Jika dilihat, kondisi saat inilah manusia mempertontonkan kebusukannya. Yang berkhianat dianggap sebagai orang yang jujur dan mendapakan kepercayaan serta posisi yang aman dari penguasa, sementara hamba Allah yang jujur mendapakan penghinaan, penghianatan serta dizalimi serta dituduh sebagai teroris dan para teroris dijadikan keamanan negara itulah yang terjadi saat ini. “Dari Abu Hurairah ra berkata, Rasulullah SAW bersabda: “Akan datang tahun-tahun penuh dengan kedustaan yang menimpa manusia, pendusta dipercaya, orang yang jujur didustakan, amanat diberikan kepada pengkhianat, orang yang jujur dikhianati, dan Ruwaibidhah turut bicara.” Lalu beliau ditanya, “Apakah al-ruwaibidhah itu?” Beliau menjawab, “Orang-orang bodoh yang mengurusi urusan perkara umum” (HR Ibnu Majah).

Di sinilah kita bisa melihat antara yang haq dan batil.
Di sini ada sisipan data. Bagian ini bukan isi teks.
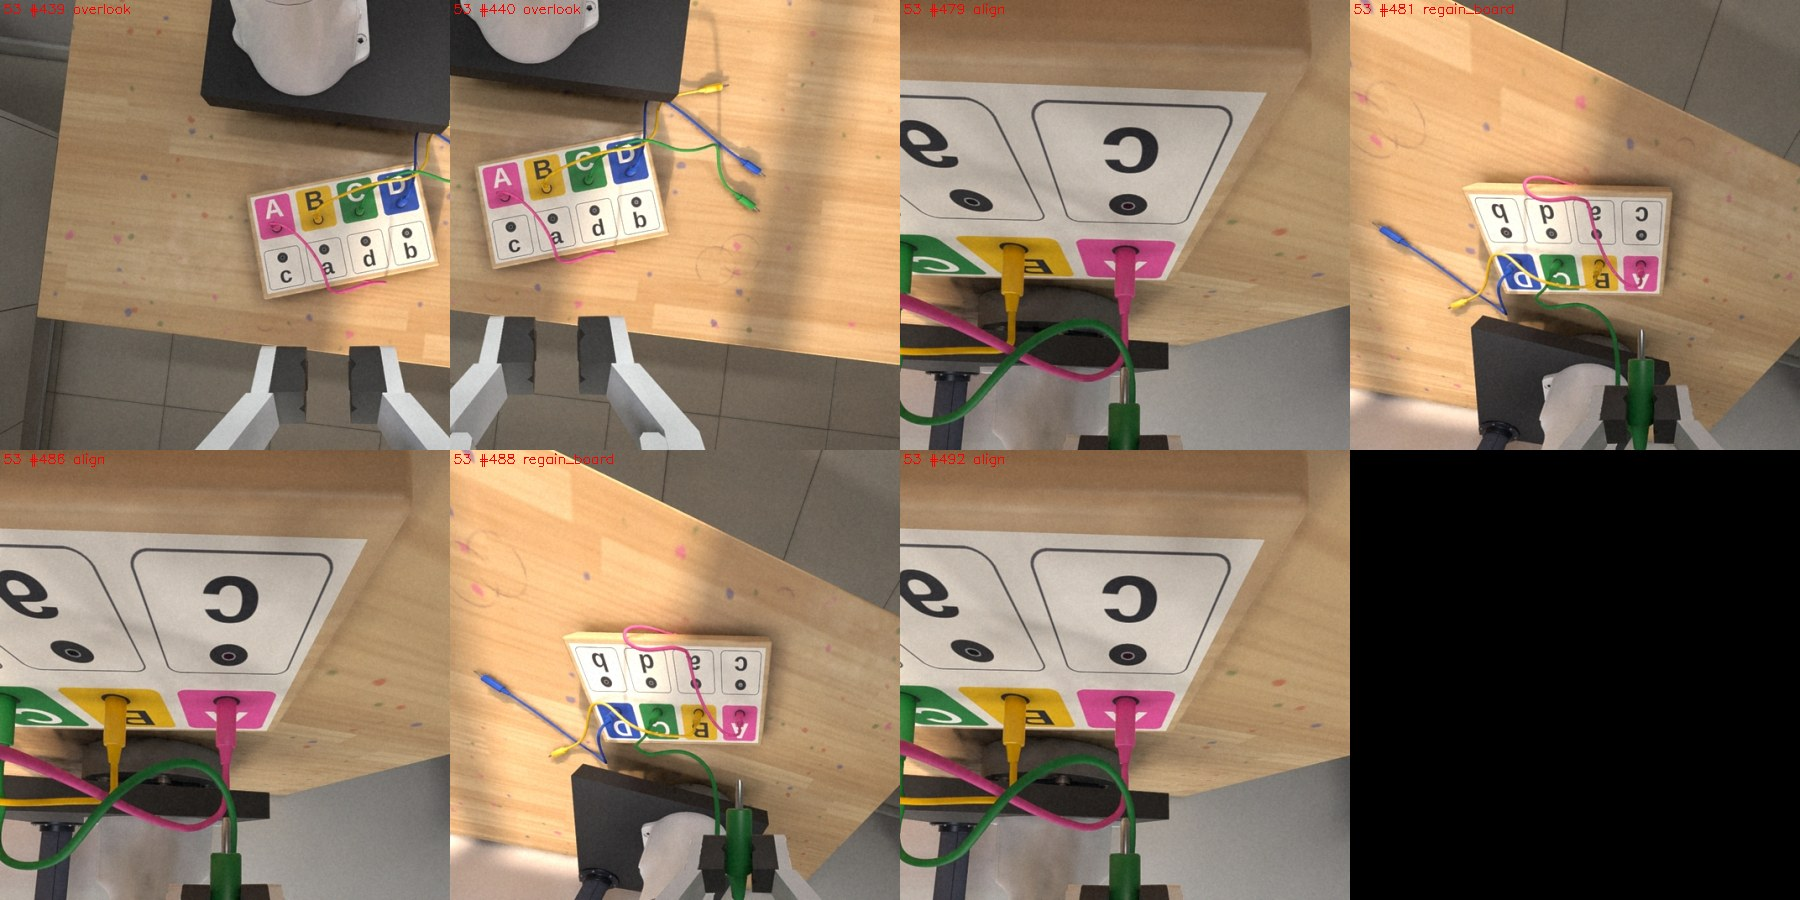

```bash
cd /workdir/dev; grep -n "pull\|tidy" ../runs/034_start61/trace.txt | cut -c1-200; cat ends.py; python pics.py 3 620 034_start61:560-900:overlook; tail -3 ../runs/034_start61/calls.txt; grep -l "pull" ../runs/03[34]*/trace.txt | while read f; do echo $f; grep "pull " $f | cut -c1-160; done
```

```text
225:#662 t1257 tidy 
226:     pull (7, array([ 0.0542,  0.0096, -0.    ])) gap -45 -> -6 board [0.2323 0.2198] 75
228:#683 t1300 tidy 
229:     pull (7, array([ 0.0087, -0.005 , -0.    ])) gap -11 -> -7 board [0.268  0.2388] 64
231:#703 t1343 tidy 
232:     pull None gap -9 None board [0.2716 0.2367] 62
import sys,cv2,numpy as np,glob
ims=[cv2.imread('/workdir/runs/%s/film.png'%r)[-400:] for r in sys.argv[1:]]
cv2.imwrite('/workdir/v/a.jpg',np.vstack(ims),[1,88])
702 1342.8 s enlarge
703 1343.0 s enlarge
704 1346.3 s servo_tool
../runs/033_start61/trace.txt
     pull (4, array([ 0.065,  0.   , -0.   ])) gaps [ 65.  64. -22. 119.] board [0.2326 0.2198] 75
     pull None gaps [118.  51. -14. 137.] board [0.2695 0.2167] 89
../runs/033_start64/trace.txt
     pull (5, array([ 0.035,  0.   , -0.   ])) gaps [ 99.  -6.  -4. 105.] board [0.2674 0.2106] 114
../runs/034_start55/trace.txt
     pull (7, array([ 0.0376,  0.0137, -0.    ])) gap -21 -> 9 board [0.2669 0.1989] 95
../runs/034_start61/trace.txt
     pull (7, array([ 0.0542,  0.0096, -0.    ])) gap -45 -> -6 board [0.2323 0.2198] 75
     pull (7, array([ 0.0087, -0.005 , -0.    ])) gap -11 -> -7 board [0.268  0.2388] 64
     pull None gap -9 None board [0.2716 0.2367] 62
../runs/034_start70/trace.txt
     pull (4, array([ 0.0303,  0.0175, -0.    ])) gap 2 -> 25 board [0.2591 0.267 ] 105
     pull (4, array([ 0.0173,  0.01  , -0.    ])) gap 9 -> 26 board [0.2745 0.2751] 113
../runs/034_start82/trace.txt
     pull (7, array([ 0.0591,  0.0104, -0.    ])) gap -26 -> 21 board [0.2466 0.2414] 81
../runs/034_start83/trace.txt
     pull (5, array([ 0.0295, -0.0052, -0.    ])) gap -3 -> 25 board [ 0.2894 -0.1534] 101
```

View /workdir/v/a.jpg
Penguasa yang rakus dan serakah hanya memikirkan dunianya dan kelompoknya saja akan tetapi urusan rakyatnya dikesampingkan. Betapa sedih dan pilu hati rakyat dizalimi, ditindas bahkan dijadikan bahan tontonan serta sandiwara bagi penguasanya dan pengikutnya. Penguasa sudah tidak lagi menggunakan aturan-aturan yang sudah Allah tetapkan.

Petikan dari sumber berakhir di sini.